Hani could feel a pain in her chest.
"Han, bukannya gitu," Chanyeol meraih jemari Hani dan menggengamnya erat, "Sumpah, minggu-minggu ini emang aku terlalu sibuk... Kamu tau kan aku kadang sampai gak bisa pulang ke rumah? Can you just bear with me for a while?" Chanyeol meremas jemari Hani, tanda bahwa Chanyeol ingin Hani percaya sepenuhnya pada Chanyeol.
"Yeol, what's the meaning of dream menurut kamu?"
Chanyeol merengut, bingung dan kaget karena tiba-tiba Hani nanyain hal yang slightly out of topic. He showed his 'seriously?' Face, tapi Hani cuma tersenyum kecil.
"Just answer me, please?"
Chanyeol melepaskan genggamannya dari jemari Hani, menggaruk kepalanya yang tidak gatal, "Aku gak ngerti kenapa kamu tiba-tiba nanyain ginian?”
Hani mendengus, “Gini deh Yeol, mimpi kamu apa?”

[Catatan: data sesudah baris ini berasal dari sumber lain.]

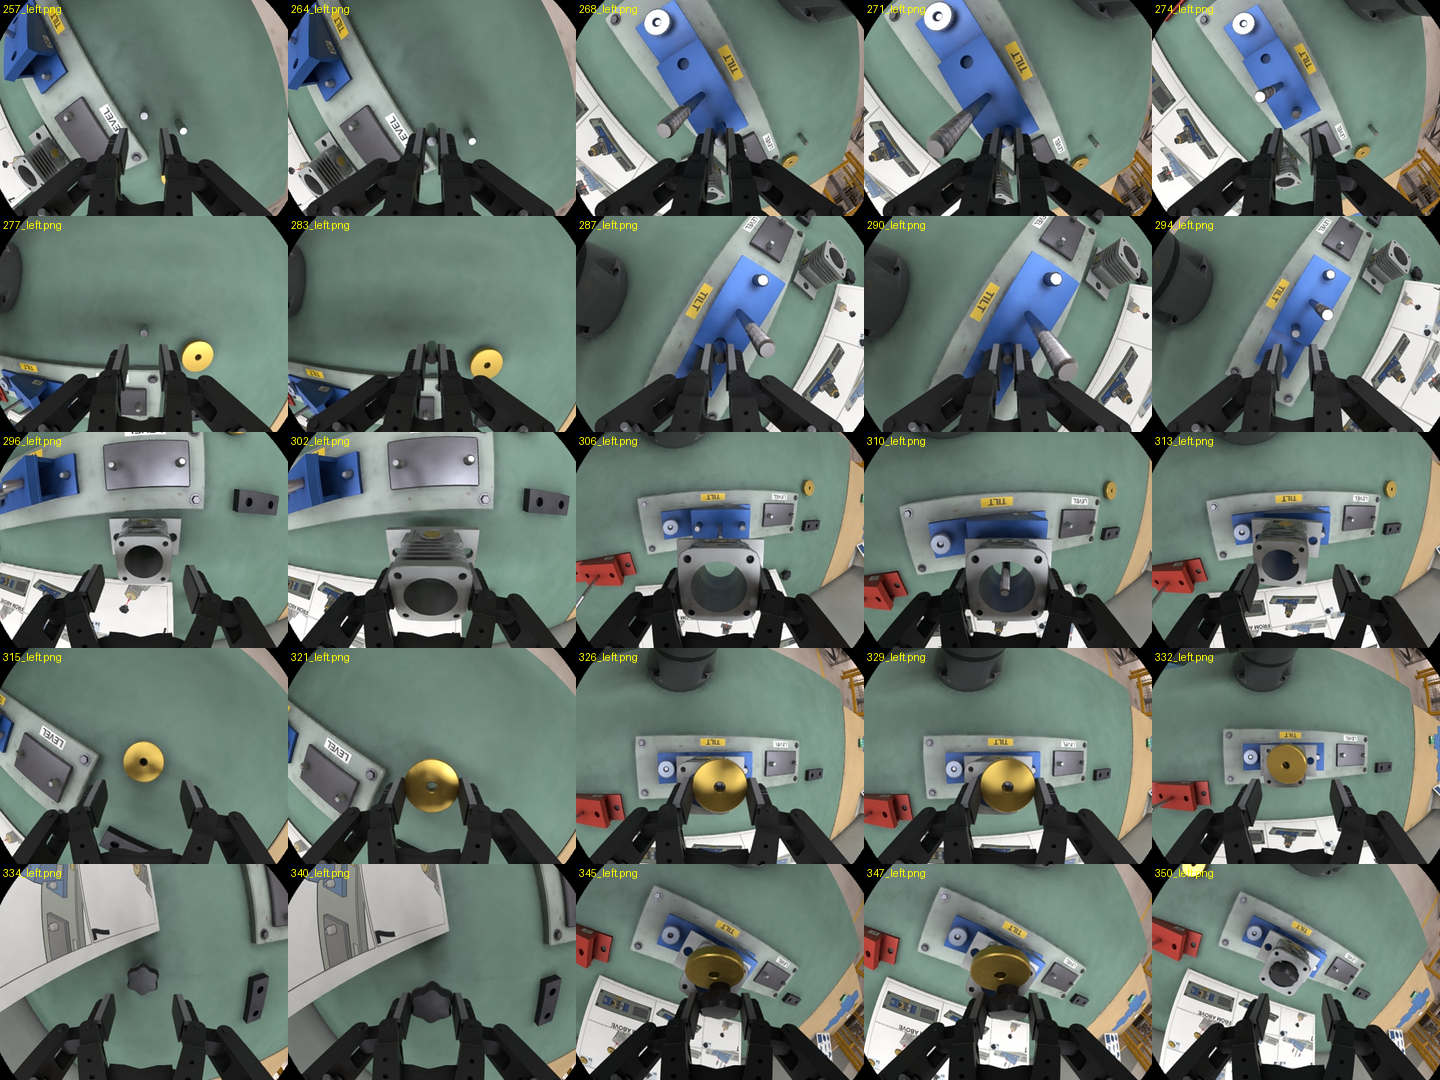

Chanyeol shrugged, “I don’t know, something related to my band. I want people to know about my band. I want to do a gig where--”
“That’s it, Yeol.”
“That’s it what?”
“Your band is your dream.”
Chanyeol menghela napas, “Well, iya, sama aja kayak kamu dan semua mimpi kamu tentang sekolah di London, dapet beasiswa di London. And you’re lucky enough you finally get what you want, kan?”
Hani menggigit bibirnya, menahan kesal yang sudah menumpuk di kepalanya. Chanyeol didn’t understand, at a time like this, Hani mau denger bahwa dirinya lebih precious buat Chanyeol dibandingin sama bandnya. Tapi sekarang Hani ngerti, she was nothing compare to his band.
“Nggak Yeol, you’re wrong.”
Hani menyerah. Hani bangkit dari tempat duduknya. A tear fell down from her eyes, Hani segera mengusap ujung matanya tersebut. Hani kuat, ujarnya dalam hati. You know this is going to happen, Hani. You know.
Chanyeol dengan cepat ikut beangkit dari kursinya dan langsung meraih lengan Hani.
“Mau kemana?”
“Yeol,” Hani melepaskan genggaman tangan Chanyeol, “Udah. Let’s just end this, okay? Ini yang terbaik buat kita berdua.”
“Aku gak ngerti, Han.”
“Aku jugak Yeol, aku gak ngerti kenapa kamu lebih milih band kamu sedangkan aku lebih milih kamu as my dream. Ternyata aku salah.”
Silence.
“Goodbye, Yeol. I.. I love you.”
That’s how Chanyeol’s world turned upside down.